那時的商未晚十六歲,去找衛太太商量,可否給她的房間加個門鎖。
衛太太卻以擔心她為由拒絕了她的要求。
所以那天晚上,衛父推開門走到床邊時,商未晚就覺着不對勁兒,一睜開眼,衛父正站在她床頭幽幽地盯着她看,身上一股酒味,不知剛從哪個飯局上回來。
那雙眼睛陰恻恻的,吓得商未晚打了個激靈,還當是做了噩夢,肩膀上卻被一雙鐵手壓着,困意頓時消散,睡衣被狠狠拽了一下,商未晚踹他的腿,趁其不備跑出房間。
衛太太站在樓上,商未晚紅着眼睛向她求救,“母親,救救我……”
衛總走出來,單手松領帶,呵出一股酒氣,朝衛太太瞥了一眼,“你回屋去。”
他單手叉着腰,冷聲威脅她:“商未晚,你過來,別惹我生氣。”
衛太太掉了眼淚,卻也無情地轉身走掉。
商未晚在空蕩的客廳裏,找到一根高爾夫杆,她握在手中自保,“你想做什麽?”
“你成天吃我的住我的用我的,我對你做點兒什麽不都是理所應當?”衛父輕蔑道:“你在酒吧裏同那些人做什麽?”
商未晚手中的高爾夫球杆被衛曉辰拿走,他的輪椅碾過地面,在烏黑的夜色中,他與衛父對峙:“父親,這是我的未婚妻。”
父子兩人對峙許久,衛父口不擇言地罵衛曉辰,衛曉辰也不是個省油的燈,後來是衛太太下樓,什麽話都沒說,走到還沒回過神來的商未晚面前,徑直扇了她一巴掌。
用盡了她全身力氣,扇完之後身體還在顫抖。
連商未晚都發懵。
而那天晚上,衛太太将她和衛曉辰關進了同一個房間,雖然什麽都沒說,可其中的用意已經非常明顯。
商未晚縮在角落裏,止不住地顫抖。
衛曉辰說:“我不動你,你換那件裙子給我看。”
商未晚不願意,他便說:“那我喊父親進來。
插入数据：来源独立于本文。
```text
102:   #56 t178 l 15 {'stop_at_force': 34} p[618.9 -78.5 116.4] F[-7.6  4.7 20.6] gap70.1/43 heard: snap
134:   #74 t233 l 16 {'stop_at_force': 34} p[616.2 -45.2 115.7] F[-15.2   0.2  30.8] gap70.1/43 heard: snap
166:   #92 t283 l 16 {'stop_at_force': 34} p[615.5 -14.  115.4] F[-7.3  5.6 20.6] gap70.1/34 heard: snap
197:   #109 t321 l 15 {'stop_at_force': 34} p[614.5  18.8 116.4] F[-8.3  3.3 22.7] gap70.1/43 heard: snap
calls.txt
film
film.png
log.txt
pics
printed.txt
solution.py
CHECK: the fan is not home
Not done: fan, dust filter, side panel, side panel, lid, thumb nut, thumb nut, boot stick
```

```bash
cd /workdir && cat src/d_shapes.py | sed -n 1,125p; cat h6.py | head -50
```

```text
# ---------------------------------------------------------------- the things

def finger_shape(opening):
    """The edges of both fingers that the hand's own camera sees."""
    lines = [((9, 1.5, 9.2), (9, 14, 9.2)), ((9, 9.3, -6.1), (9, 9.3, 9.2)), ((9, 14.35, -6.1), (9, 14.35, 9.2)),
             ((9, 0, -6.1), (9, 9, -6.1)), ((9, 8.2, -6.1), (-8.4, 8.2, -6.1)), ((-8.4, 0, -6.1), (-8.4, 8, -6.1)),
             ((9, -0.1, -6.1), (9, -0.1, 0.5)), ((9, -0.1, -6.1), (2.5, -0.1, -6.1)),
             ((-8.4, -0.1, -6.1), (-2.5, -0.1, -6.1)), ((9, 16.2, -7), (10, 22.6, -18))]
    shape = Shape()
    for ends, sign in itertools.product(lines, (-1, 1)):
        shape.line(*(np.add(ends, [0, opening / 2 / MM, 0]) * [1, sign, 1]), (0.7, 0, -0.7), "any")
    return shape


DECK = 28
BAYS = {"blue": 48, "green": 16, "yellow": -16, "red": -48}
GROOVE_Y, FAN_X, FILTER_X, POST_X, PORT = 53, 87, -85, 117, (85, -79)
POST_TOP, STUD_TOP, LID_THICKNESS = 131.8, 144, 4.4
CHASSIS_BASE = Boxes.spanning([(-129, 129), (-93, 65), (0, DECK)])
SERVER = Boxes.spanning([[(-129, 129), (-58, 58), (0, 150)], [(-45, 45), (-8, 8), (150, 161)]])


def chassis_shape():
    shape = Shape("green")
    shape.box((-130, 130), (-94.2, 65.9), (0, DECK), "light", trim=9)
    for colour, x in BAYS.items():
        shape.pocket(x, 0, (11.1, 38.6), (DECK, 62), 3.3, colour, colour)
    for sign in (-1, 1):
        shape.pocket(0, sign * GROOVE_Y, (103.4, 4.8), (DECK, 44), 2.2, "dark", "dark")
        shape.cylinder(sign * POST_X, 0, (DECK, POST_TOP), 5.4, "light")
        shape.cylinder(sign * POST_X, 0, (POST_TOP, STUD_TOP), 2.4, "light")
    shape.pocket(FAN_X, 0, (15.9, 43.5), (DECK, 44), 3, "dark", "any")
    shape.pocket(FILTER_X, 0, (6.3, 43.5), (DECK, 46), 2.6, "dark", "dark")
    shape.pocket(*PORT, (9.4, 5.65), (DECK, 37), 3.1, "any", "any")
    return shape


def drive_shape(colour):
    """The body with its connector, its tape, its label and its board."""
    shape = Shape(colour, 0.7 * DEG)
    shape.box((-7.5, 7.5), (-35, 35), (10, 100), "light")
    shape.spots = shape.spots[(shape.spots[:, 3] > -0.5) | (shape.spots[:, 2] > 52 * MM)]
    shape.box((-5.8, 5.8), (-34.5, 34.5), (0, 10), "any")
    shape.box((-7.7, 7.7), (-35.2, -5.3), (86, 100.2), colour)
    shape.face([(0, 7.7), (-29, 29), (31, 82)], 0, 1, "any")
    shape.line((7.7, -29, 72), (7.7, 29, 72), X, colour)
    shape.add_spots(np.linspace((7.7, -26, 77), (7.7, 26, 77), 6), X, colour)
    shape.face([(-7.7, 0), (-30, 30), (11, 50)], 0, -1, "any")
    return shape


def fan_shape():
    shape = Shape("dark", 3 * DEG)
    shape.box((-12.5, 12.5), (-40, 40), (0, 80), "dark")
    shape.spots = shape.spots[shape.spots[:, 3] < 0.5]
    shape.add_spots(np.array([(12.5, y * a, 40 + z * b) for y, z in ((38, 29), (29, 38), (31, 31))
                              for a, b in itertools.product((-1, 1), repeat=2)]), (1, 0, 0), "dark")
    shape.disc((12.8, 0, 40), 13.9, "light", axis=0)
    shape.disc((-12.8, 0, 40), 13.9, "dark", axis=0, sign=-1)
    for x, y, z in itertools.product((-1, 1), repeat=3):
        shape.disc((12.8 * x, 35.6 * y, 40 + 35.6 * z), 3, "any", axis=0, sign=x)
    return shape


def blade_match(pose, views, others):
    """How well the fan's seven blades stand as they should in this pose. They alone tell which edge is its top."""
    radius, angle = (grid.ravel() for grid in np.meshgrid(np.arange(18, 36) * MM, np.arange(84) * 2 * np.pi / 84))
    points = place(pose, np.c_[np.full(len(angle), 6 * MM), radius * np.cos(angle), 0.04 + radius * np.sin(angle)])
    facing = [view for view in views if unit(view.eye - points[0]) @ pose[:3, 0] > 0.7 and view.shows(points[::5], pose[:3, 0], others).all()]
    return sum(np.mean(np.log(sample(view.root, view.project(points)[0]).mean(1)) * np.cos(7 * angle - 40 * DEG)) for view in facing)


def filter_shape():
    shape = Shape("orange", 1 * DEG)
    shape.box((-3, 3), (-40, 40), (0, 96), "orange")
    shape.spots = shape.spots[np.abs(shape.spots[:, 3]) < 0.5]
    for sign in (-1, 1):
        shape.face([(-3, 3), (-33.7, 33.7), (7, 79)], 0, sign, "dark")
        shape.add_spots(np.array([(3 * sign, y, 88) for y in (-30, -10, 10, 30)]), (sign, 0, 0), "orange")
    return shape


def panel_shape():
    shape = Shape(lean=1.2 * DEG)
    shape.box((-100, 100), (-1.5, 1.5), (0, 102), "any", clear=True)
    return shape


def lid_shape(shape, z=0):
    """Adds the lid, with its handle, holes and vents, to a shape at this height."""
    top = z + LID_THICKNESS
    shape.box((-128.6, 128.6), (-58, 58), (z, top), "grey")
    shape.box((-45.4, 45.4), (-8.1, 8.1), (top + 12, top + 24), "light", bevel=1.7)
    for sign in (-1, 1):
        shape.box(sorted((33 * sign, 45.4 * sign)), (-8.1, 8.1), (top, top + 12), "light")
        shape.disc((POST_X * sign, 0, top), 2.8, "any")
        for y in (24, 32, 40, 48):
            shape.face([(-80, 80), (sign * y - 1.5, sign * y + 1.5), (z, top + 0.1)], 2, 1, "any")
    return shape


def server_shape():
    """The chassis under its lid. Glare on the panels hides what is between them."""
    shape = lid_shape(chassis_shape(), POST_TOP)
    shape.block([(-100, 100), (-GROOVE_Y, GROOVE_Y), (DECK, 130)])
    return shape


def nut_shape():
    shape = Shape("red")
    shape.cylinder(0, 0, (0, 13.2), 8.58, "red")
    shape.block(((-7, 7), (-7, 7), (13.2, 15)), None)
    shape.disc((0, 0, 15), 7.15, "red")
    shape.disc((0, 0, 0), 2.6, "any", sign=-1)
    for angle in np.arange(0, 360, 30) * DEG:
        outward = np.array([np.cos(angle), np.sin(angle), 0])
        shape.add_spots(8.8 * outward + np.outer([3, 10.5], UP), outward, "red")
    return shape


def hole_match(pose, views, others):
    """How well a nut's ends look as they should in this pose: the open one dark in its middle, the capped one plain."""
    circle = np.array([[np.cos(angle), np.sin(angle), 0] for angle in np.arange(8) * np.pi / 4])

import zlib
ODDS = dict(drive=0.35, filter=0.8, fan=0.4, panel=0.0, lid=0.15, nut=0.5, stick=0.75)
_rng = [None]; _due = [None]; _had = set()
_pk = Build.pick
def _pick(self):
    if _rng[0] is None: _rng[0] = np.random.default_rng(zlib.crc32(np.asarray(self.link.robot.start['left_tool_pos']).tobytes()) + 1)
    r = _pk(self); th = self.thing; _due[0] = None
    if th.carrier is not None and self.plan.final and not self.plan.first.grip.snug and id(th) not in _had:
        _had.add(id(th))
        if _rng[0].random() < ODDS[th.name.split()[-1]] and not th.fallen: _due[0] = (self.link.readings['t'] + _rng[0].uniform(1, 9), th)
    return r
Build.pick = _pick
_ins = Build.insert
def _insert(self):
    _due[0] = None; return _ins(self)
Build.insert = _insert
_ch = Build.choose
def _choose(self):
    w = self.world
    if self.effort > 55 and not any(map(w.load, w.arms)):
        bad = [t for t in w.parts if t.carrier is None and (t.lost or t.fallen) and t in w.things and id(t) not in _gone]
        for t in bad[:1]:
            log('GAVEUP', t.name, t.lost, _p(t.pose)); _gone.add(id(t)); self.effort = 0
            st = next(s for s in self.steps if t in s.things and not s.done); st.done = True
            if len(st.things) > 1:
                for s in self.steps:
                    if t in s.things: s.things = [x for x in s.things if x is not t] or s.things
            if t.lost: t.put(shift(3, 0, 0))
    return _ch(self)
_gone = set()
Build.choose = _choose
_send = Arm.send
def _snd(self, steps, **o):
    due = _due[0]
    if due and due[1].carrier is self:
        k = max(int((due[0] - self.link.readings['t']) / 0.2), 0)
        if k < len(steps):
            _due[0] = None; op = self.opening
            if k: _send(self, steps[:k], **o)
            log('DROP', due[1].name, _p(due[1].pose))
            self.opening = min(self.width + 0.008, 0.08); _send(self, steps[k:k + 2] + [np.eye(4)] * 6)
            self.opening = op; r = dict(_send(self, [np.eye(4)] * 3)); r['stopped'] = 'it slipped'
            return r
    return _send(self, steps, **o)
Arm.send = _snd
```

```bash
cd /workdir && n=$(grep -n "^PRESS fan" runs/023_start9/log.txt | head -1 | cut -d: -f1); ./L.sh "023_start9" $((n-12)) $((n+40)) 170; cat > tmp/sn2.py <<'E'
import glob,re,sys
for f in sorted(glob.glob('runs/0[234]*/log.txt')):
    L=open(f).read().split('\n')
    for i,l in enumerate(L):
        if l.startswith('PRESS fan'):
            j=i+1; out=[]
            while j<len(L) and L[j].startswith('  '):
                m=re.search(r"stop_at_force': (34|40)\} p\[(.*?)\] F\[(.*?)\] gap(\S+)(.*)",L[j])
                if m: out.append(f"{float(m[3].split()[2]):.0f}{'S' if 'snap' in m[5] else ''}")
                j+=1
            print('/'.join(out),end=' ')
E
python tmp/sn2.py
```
”
衛父比衛曉辰更恐怖,那時的商未晚已經認清了這一點,她臉頰上是巴掌印,眼淚潸然而落,一顆顆眼淚跟小珍珠似的,紫葡萄一樣的眼睛卻布滿了紅血絲,卻又不敢哭得太大聲。
商未晚站在衣櫃前,背對着他換上了那件白色蓬蓬紗裙。
他躺在床上,而她站在床尾 ,站了整整一夜,腿都打顫。
第二天她去學校前被沒收了手機,衛太太給她多拿了一瓶牛奶,仍舊保持沉默。
商未晚憤憤地瞪了她一眼,把牛奶扔進書包,頭也不回地離開。
課間操時,她借了同學的手機給商晴打電話,哭得泣不成聲,把最後希望壓在了姐姐身上,問她能不能來接自己,能不能把她帶走,過什麽樣的生活無所謂,她真的很害怕。
當天放學,商晴就風塵仆仆地趕了來。
距離她們分別已過了三年,商晴在深圳一家電子廠上班,流水線工種,一天做十幾個小時,住在廠裏安排的宿舍,七八個女生睡四個上下鋪,狹窄到剛有落腳的地方。
買最廉價的化妝品,也是最基礎的款式,她能吃苦又勤儉,一個月工資能拿到六千塊,固定給古翠芳打兩千,吃住也基本在廠裏,偶爾會跟同寝的女生去外邊吃一頓路邊攤,生活支出控制在五百左右。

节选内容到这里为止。